Heat map of LR positive patient produced by the CPD-C model: (a) Input images of CT. (b). Input images of PET. (c). Input images of dose distribution. (d). Contour images of CT. (e). Contour images of PET. (f). The heatmap. The red region in the heatmap indicates where the important region to make decision of LR. (g–i) are superimposed images of CT, PET, and dose distribution and heatmap, respectively.

Figure 4 depicts the contour and heatmap of an LR positive patient. The CPD-C model successfully predicted that the patient would be LR positive from images shown in Figure 4a–c. The red region in Figure 4f indicates where the important region captured by CPD-C model to predict LR. As shown in Figure 4g,h, the CPD-C model could recognize the area including the tumor area. In addition, it could be seen that a larger area including the tumor area was marked as important to predict LR. This indicates that not only the gross tumor volume (GTV), but also surrounding tissues are important for making a decision.

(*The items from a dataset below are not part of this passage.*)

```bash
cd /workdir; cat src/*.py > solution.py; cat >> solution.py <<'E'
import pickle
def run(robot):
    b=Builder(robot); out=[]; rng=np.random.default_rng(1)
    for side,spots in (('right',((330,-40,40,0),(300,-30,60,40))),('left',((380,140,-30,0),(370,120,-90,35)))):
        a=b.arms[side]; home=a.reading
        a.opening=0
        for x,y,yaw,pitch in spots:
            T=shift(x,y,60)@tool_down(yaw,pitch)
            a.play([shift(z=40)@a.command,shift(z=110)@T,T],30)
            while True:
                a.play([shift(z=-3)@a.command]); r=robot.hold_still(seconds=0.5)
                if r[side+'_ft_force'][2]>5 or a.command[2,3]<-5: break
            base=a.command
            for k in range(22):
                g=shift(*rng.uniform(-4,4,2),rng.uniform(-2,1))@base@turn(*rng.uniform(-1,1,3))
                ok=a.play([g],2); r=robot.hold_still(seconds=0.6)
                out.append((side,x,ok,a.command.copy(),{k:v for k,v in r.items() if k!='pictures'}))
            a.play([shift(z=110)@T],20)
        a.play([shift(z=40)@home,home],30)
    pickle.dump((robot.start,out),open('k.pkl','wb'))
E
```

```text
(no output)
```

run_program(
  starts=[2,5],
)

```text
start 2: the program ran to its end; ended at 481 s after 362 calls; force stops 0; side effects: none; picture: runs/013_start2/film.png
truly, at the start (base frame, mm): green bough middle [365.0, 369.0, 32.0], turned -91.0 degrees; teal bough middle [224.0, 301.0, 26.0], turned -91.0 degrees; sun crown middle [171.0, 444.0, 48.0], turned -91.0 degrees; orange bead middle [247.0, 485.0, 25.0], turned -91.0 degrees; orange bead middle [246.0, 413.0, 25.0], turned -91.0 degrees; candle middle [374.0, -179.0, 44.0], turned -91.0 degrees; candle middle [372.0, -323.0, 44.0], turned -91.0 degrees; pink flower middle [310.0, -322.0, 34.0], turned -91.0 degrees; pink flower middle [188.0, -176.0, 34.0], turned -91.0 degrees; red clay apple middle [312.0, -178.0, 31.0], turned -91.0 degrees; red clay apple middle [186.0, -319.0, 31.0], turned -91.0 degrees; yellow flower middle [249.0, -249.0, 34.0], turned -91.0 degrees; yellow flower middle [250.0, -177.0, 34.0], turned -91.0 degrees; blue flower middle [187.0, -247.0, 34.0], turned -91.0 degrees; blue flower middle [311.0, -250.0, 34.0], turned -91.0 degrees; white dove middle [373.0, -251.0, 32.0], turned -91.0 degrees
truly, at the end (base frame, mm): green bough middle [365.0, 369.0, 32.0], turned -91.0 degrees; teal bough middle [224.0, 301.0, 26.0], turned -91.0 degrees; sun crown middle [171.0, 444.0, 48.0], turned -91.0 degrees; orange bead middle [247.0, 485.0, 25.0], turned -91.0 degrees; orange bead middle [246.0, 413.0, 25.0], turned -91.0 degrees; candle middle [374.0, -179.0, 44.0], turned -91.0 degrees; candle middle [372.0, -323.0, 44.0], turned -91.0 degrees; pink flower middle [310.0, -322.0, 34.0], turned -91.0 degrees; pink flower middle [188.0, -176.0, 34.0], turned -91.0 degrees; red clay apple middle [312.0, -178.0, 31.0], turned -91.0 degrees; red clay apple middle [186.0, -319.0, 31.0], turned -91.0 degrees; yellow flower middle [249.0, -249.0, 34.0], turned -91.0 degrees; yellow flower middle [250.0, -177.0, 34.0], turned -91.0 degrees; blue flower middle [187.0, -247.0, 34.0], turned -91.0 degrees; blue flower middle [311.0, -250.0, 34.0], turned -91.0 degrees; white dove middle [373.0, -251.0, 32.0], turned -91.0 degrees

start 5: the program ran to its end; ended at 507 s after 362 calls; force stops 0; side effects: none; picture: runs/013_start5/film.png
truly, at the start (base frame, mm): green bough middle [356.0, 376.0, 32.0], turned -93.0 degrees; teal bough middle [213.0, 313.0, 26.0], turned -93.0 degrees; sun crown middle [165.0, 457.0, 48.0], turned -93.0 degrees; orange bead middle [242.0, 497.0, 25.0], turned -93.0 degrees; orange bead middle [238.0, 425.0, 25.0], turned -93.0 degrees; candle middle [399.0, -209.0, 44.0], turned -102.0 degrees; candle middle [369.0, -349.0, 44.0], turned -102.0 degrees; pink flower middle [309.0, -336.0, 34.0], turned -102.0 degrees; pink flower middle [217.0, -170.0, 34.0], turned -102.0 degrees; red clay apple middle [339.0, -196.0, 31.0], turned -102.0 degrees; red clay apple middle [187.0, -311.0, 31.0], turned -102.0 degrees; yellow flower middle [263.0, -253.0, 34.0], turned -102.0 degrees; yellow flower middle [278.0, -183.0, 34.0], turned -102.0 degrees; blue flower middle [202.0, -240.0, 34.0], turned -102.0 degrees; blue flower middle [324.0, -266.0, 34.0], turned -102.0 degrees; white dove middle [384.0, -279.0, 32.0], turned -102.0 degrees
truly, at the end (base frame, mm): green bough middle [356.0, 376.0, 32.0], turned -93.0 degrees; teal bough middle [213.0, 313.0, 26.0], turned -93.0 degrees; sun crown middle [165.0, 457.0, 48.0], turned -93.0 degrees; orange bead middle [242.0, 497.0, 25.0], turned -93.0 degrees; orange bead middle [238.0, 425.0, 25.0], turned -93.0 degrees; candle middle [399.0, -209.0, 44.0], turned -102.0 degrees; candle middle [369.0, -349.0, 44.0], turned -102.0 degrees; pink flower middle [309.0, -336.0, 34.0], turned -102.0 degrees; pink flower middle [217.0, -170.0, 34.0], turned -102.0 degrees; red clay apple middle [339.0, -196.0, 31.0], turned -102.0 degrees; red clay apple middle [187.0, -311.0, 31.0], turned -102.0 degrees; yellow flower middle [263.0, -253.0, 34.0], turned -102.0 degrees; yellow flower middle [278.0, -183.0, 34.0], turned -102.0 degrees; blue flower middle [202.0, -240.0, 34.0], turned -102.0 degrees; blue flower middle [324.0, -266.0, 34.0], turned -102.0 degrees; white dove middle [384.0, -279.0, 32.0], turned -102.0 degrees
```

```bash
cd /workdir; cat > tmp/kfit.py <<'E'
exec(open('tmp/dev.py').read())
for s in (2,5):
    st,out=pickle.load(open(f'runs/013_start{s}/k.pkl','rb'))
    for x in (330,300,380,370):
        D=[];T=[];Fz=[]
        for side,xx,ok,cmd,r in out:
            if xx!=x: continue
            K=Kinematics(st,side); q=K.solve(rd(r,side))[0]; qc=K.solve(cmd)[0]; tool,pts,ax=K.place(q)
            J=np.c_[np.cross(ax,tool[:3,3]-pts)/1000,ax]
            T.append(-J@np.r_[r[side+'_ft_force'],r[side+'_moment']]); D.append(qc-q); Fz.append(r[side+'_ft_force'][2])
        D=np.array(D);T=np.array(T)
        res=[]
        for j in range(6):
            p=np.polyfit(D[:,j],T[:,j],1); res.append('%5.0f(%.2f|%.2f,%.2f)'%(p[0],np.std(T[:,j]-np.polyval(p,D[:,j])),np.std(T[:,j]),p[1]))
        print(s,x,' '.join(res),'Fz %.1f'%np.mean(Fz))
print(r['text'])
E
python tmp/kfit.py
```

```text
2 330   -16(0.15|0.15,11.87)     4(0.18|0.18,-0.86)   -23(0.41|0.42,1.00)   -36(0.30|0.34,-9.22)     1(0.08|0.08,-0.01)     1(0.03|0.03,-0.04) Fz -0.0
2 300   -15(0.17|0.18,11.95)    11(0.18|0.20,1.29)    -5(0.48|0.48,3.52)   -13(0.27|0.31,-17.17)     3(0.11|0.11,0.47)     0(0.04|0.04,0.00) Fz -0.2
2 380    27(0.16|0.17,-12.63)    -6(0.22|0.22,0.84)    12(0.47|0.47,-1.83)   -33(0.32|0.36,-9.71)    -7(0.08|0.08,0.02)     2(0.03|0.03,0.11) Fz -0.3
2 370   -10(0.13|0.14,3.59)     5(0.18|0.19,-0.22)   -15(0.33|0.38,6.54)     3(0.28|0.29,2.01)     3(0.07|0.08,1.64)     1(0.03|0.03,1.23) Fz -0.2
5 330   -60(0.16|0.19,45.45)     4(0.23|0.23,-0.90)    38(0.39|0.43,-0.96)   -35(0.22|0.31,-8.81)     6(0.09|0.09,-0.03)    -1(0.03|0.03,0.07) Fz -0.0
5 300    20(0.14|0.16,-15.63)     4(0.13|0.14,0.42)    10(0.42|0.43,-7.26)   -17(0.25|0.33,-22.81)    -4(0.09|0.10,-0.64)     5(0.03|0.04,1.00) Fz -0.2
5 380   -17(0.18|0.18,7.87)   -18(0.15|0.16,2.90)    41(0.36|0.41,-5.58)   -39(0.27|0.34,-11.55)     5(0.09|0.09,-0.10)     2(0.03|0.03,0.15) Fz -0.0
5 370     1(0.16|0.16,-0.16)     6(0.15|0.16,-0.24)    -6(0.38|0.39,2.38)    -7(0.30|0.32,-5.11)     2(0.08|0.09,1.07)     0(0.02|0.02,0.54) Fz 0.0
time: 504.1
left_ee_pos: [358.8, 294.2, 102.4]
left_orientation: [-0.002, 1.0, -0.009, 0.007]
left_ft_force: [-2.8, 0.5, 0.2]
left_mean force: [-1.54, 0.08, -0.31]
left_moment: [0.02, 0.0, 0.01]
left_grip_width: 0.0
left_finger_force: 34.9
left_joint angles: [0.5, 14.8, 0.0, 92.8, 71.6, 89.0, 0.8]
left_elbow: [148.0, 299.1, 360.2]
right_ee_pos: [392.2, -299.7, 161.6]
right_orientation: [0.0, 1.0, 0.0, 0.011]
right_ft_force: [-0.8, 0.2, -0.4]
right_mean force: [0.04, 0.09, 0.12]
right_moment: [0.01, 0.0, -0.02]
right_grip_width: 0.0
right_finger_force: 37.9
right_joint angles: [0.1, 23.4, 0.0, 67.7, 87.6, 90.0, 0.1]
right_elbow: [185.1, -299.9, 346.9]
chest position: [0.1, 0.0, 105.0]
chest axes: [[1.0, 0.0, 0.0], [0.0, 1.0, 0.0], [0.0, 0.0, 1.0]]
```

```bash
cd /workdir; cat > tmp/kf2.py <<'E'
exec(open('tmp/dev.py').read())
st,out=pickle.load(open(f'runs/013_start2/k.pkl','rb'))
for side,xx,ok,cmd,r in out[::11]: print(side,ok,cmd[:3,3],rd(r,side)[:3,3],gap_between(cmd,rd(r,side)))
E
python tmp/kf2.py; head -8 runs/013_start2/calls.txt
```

In the case of the CPD model, the CPD model accurately predicted that the patient would be LR negative from images shown in Figure 5a–c. Similarly, the CPD model captured a larger area including the tumor area. Figures S7 and S8 depict the heat map of patients who are LR positive and negative, respectively. This indicates that our 3D DL model can make a decision by referring to complex features on images. In conventional radiomics, feature extractions were performed in the GTV area. It might miss information for surrounding tissues of tumor. However, 3D DL models showed that our model could overcome such issues by considering images themselves without segmentation or extracting complex features directly from images.

Figure 5

Heat map of an LR negative patient produced by the CPD model: (a). Input images of CT. (b). Input images of PET. (c). Input images of dose distribution. (d). Contour images of CT. (e). Contour images of PET. (f). The heatmap. The red region in the heatmap indicating the important region to make decision of LR. (g–i) are superimposed images of CT, PET, and dose distribution and heatmap, respectively.

In our model, only six clinical factors (sex, age, T stage, N stage, M stage, and primary site) were considered to predict LR. In fact, human papilloma virus (HPV) is known to be related to HNSCC [12,36,37]. However, the infection of HPV was not handled in our model because information about HPV was lacking in the data set. The status of HPV infection might be important to improve our 3D DL model. In addition, there could be other unknown clinical factors, such as effects of chemotherapy, tobacco consumption, and alcohol abuse, related to LR of HNSCC. Deep learning method is useful to identify which clinical factors are important to improve model performance. Systematic research on finding critical clinical factors can open the opportunity to find high risk patients.

5. Conclusions

This study demonstrated the impact of deep learning on LR prediction through pretreatment images (CT/PET scans) and treatment schemes (dose distributions). The performance of LR prediction was increased when baseline patient characteristics were considered. Our model allowed prediction consistency and established a cost-effective system to meet large clinical demands with less manual intervention. The use of a non-invasive model with pretreatment information could predict patient prognosis, which can have a potential clinical implication on personalized therapy.